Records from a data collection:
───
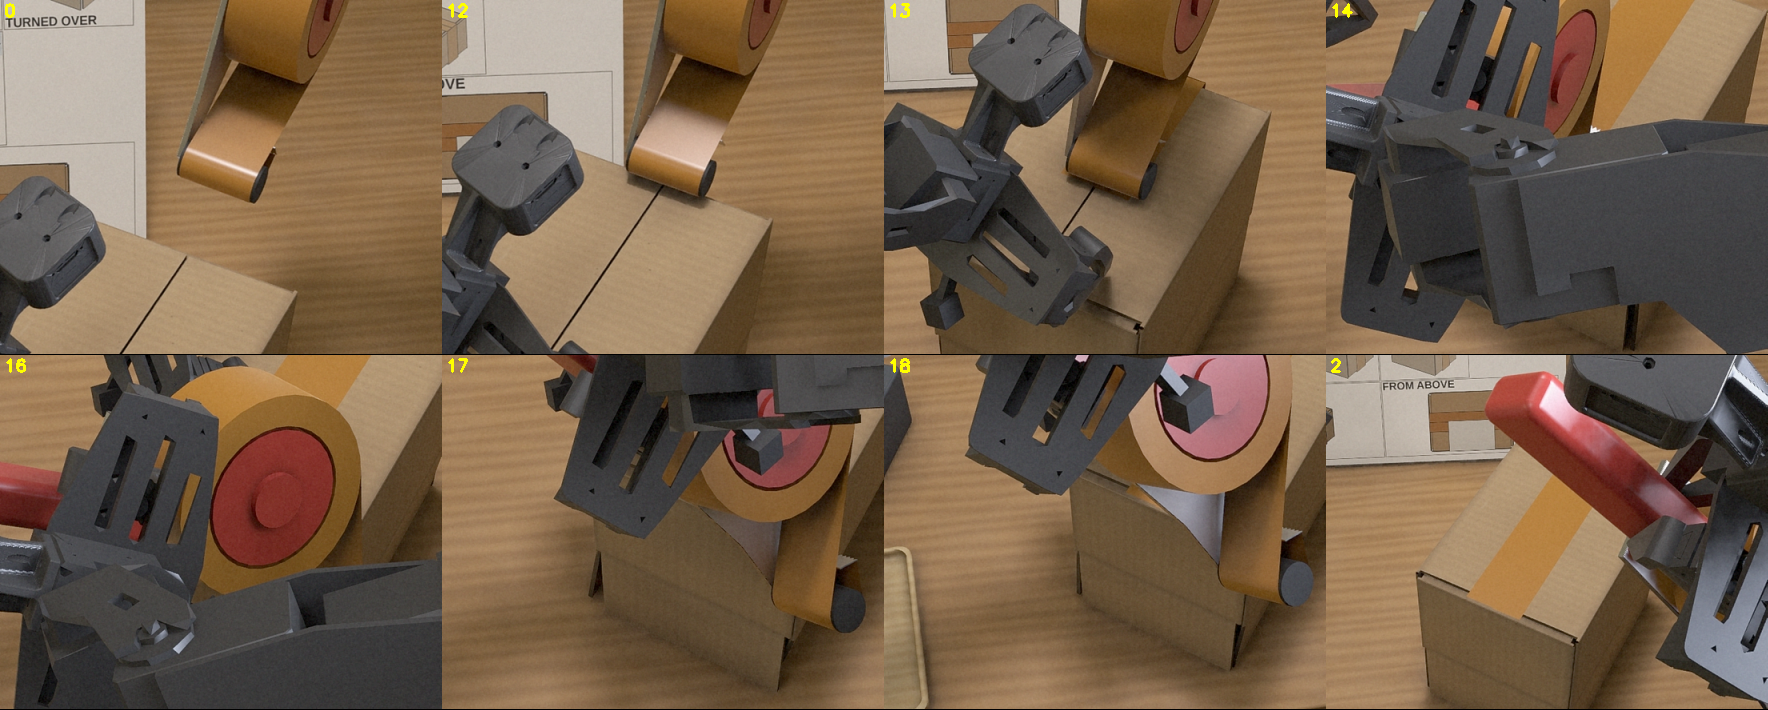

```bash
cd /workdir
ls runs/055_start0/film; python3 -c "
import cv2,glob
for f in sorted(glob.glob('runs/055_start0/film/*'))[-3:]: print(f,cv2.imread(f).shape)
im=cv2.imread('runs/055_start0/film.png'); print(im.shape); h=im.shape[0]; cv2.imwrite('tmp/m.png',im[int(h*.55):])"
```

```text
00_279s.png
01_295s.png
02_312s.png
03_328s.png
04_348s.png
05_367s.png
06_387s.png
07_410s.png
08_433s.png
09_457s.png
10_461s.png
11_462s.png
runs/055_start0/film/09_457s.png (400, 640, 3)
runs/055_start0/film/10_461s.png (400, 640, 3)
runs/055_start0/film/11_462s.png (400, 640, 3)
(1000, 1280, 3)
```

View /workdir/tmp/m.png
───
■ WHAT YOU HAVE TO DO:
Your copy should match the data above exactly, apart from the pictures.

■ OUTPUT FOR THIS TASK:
```bash
cd /workdir
ls runs/055_start0/film; python3 -c "
import cv2,glob
for f in sorted(glob.glob('runs/055_start0/film/*'))[-3:]: print(f,cv2.imread(f).shape)
im=cv2.imread('runs/055_start0/film.png'); print(im.shape); h=im.shape[0]; cv2.imwrite('tmp/m.png',im[int(h*.55):])"
```

```text
00_279s.png
01_295s.png
02_312s.png
03_328s.png
04_348s.png
05_367s.png
06_387s.png
07_410s.png
08_433s.png
09_457s.png
10_461s.png
11_462s.png
runs/055_start0/film/09_457s.png (400, 640, 3)
runs/055_start0/film/10_461s.png (400, 640, 3)
runs/055_start0/film/11_462s.png (400, 640, 3)
(1000, 1280, 3)
```

View /workdir/tmp/m.png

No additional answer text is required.